Certainly, a good deal of it is, maybe more than some believe. I know, for example, that Orlando Cabrera’s on-base percentage is currently .295. I know that he has made more outs for the Indians this year than any other player on the team. I know that his fielding hasn’t been as good as I’d hoped (though I’m not sure he’s cost us six runs as his UZR suggests).
But I also know that we’re winning. And I know that last year we weren’t. I know that this team feels different to me. They seem more cohesive. And, most importantly, I know that I don’t know enough to say that Orlando Cabrera is not responsible for some of this. He really could be—despite all the outs for which he’s been responsible.
It reminds me of the debates that statheads get into from time to time about managers. Make no mistake: managers do have an effect on the games. Pitching changes matter. Stolen base attempts and bunts matter. Even lineups matter a little bit. But none of these things matter nearly as much as our debates would lead you to believe. It seems to me that a manager’s biggest job isn’t strategy or in-game decision-making, but making sure that the roster stays focused and plays hard. These are things that—no matter how hard we try—we’ll always have some trouble quantifying.
Sometimes I hate Manny Acta’s decisions during the game. I reserve the right, as Jay Levin once put it, to engage in the lowest form of discourse: managerial second-guessing. But I also believe—even simultaneously—that he’s doing a great job, and was absolutely the right choice for Shapiro to have made.

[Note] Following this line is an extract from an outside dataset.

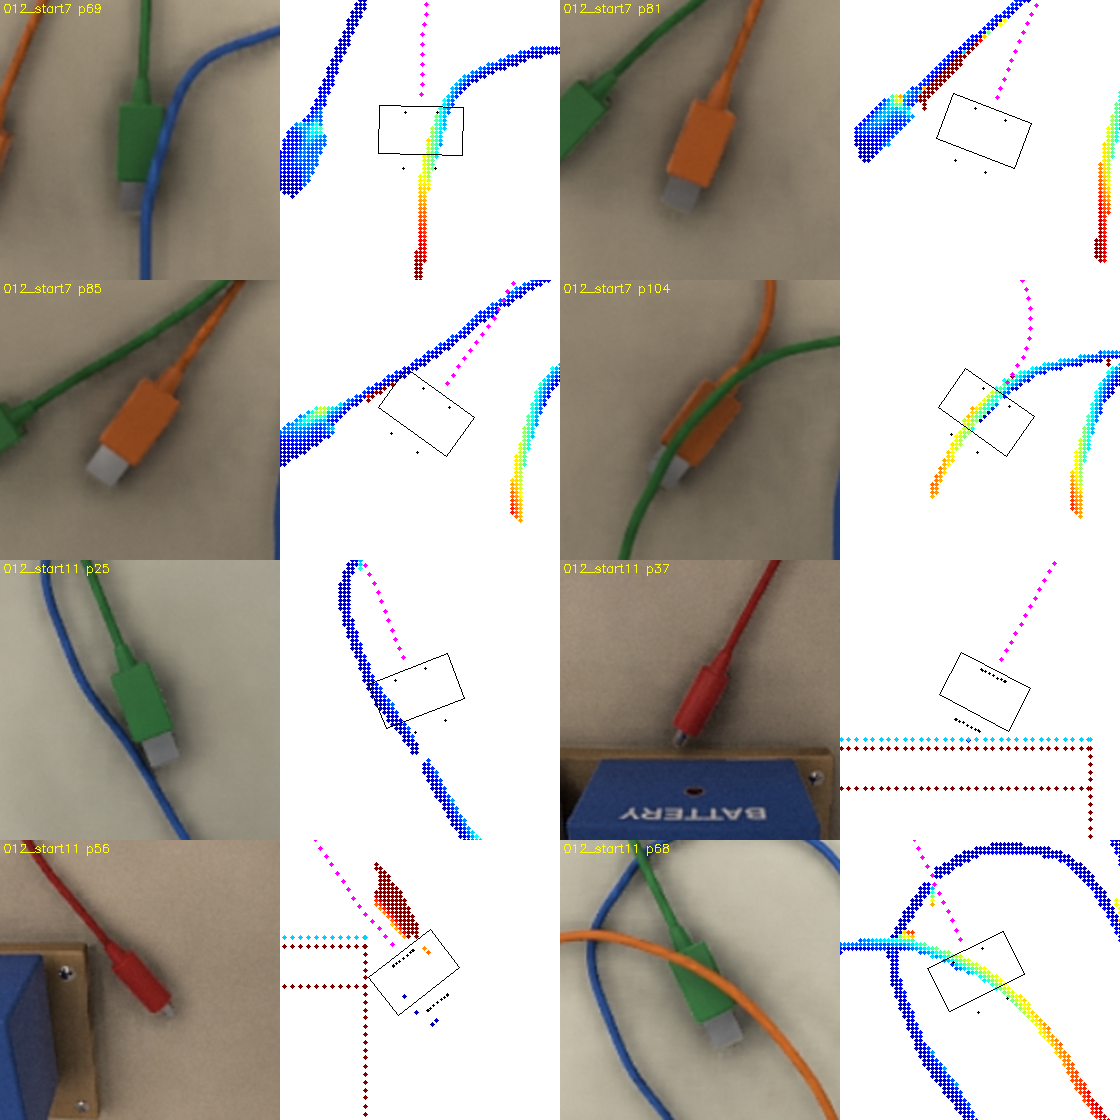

The question to me then, is how much to weigh those intangibles? For a manager, I’d say you have to weigh them pretty significantly. I mean, unless your manager is Dusty Baker and he single-handedly destroys the arms of your best two pitchers by giving them unconscionable workloads, a manager’s biggest job is fairly hard to measure. Sure, it’s important to put players in a position to succeed and to know the percentages, but it’s a lot more important to have good players (which a manager can’t control) and motivated players (which he probably can, to an extent).
For players though? I don’t know. Crash Davis said you never mess with a winning streak, and I tend to agree. During that 14 game home-winning stretch, I wouldn’t have messed with the lineup either. Let O-Cab keep hacking away at the first pitch if that’s what’s working.
But the winning streak is over now, and Orlando’s still making outs at a prodigious pace. Someone with a pay-grade higher than my own will have to figure out pretty quickly if his Ecksteiness sufficiently counterweights his poor play. I would probably be thinking at least about tweaking the lineup, if not looking to Columbus for help. After all, two of our more Major-League-ready prospects happen to play second base (and that’s not even counting Jason Donald, who, once upon a time, mattered). I’d think about whether what we’ve gotten from Cabrera is already more than we had any right to expect, and that sometimes you need to quit while you’re ahead.
But what do I know? I don’t even own a jock.